My Friends
- Author: Hisham Matar
- Language: English
- Publisher: Penguin Random House
- Publication date: 2024
- Publication place: United Kingdom/Libya
- Pages: 416
- ISBN: 9780812994841

= My Friends (Matar novel) =

2024 novel by Hisham Matar

My Friends is a 2024 novel by Hisham Matar published by Penguin Random House. The novel tells the story of three Libyan friends living in London as exiles from their country. The story follows their intertwined lives from the 1980s to the 2011 Arab Spring. Fearing retribution from the Gaddafi regime, they are fearful of returning to their own country or contacting their families.

Similar to Matar' previous works, the novel focuses on themes of government oppression and violence, as well as the lives of exiles abroad.

The novel was nominated for several awards; it was longlisted for the 2024 Booker Prize, nominated for the 2024 National Book Award for Fiction, and won the Orwell Prize for political fiction and the 2025 National Book Critics Circle (NBCC) Award for fiction.

==Narrative==
The narrator, Khaled, grows up in Libya and leaves as a young adult in 1983 to study at the University of Edinburgh. While at university, he befriends fellow student Mustafa, who is also from Libya. The two friends attend an anti-Gaddafi protest outside the Libyan embassy in London in 1984. Individuals from inside the Libyan embassy open fire on the protestors. Khaled and Mustafa are both wounded in the attack and spend weeks recovering in hospital under police guard. Khaled and Mustafa are later released from the hospital and granted political asylum in the UK. Khaled, fearing retribution from the Libyan government, is afraid to travel back to Libya or contact his family. He is fearful that the Libyan government identified him at the protest and may target him in the future. He is afraid to contact his family back home, fearing his letters, phone calls, or other communication will be intercepted by the government. Khaled begins his new life in London and forms a long-term relationship with Mustafa. The two men also befriend Hosam, who is a writer from Libya. One of Hossam's anti-Gaddafi short stories is read on the BBC Arabic World Service. After the broadcast, the presenter is murdered near the Regents Park Mosque in London by the Libyan secret police. Throughout their years in London, the three men share a close friendship; however, their lives are pervaded by constant fear and wariness.

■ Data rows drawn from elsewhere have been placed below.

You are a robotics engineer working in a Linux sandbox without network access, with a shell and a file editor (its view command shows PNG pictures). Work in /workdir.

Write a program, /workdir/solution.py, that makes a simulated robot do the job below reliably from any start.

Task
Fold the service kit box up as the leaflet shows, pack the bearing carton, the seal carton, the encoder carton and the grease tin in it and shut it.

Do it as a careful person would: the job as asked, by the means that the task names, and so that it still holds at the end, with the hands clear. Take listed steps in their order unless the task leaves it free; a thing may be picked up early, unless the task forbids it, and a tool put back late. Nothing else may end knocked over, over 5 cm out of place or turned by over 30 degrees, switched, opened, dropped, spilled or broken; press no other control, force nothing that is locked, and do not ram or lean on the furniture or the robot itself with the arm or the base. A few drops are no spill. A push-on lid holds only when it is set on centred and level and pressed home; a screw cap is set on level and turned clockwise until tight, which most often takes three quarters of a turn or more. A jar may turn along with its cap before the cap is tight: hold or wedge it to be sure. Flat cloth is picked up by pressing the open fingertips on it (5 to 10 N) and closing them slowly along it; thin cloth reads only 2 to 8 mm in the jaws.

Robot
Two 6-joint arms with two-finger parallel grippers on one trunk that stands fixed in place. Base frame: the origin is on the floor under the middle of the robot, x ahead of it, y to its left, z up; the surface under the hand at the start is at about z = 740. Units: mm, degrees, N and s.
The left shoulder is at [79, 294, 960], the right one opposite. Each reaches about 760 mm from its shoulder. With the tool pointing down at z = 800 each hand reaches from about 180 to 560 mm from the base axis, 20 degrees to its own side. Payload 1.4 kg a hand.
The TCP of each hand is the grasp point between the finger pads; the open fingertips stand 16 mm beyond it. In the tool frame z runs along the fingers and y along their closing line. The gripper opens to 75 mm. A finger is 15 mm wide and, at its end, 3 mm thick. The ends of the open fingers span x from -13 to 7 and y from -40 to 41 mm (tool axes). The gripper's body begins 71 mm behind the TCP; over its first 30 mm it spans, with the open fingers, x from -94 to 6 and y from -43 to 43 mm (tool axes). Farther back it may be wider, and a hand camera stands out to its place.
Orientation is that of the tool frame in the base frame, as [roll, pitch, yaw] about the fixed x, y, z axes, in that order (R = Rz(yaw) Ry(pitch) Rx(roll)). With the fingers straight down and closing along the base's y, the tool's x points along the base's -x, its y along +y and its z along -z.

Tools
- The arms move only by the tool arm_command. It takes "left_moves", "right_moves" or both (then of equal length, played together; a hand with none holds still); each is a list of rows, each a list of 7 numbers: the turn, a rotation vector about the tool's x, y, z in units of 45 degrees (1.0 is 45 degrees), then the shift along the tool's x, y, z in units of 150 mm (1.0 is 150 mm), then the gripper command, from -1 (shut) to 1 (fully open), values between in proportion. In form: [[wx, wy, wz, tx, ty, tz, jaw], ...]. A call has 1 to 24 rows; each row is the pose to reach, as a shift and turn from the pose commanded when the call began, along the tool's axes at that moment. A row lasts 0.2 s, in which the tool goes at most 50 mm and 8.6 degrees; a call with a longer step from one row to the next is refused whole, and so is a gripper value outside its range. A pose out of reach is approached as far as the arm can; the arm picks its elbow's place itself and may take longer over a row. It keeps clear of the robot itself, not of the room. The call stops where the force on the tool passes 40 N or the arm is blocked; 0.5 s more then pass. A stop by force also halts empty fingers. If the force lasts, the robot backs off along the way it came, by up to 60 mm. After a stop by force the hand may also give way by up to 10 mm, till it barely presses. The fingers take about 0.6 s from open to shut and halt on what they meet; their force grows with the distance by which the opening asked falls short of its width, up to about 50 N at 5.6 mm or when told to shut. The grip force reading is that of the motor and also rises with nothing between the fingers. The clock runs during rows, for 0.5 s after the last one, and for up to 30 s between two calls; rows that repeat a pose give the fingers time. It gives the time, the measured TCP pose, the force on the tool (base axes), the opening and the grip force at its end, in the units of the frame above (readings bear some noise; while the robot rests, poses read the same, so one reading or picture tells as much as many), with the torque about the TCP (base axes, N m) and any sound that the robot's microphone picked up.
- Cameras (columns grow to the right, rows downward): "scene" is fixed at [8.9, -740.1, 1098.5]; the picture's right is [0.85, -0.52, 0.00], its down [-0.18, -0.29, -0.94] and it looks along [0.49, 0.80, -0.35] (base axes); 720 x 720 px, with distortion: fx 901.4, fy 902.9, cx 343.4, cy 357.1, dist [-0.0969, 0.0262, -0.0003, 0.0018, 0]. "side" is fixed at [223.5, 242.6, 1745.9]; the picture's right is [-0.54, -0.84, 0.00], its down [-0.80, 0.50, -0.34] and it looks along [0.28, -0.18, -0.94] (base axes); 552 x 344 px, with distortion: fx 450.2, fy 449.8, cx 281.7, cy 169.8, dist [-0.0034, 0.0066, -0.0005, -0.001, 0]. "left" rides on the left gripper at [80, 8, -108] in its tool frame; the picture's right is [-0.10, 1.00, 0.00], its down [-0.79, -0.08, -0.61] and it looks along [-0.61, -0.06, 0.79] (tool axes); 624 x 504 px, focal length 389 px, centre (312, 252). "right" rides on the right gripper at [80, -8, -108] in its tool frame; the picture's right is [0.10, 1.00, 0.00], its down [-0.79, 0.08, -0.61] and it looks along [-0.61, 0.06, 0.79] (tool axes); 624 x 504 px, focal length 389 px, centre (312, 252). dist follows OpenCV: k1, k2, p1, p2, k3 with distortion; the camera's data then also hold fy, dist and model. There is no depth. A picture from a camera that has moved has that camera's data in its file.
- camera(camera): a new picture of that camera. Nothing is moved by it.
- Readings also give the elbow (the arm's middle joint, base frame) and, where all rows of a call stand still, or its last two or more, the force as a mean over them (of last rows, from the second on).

During the 2011 Arab Spring uprisings across the Middle East, the three men are faced with a momentous decision: stay in London in their current lives or return to Libya. Mustafa joins a Libyan militia and fights against the Gaddafi regime. Initially, Hossam stays in London, then returns home, falls in love, and joins Mustafa in fighting the dictatorship. After becoming disenchanted with the post-revolutionary government, he emigrates to America. Khaled, content with his life as a schoolteacher, chooses to stay in London.

==Reception==
Writing for The New York Times, Peter Baker stated that the prose was easier to follow than Matar's previous works, making navigating the novel and plot easier for readers. Baker concluded that Matar's work was "a masterly literary meditation on his lifelong themes." Writing for The Guardian, Lucy Hughes-Hallett stated that the novel's prose slowed down in areas to highlight the characters' inner thoughts, with Khaled's walks in London serving as a template to introduce his inner thoughts. She commended this fluctuation in prose, stating that the novel is "artfully paced."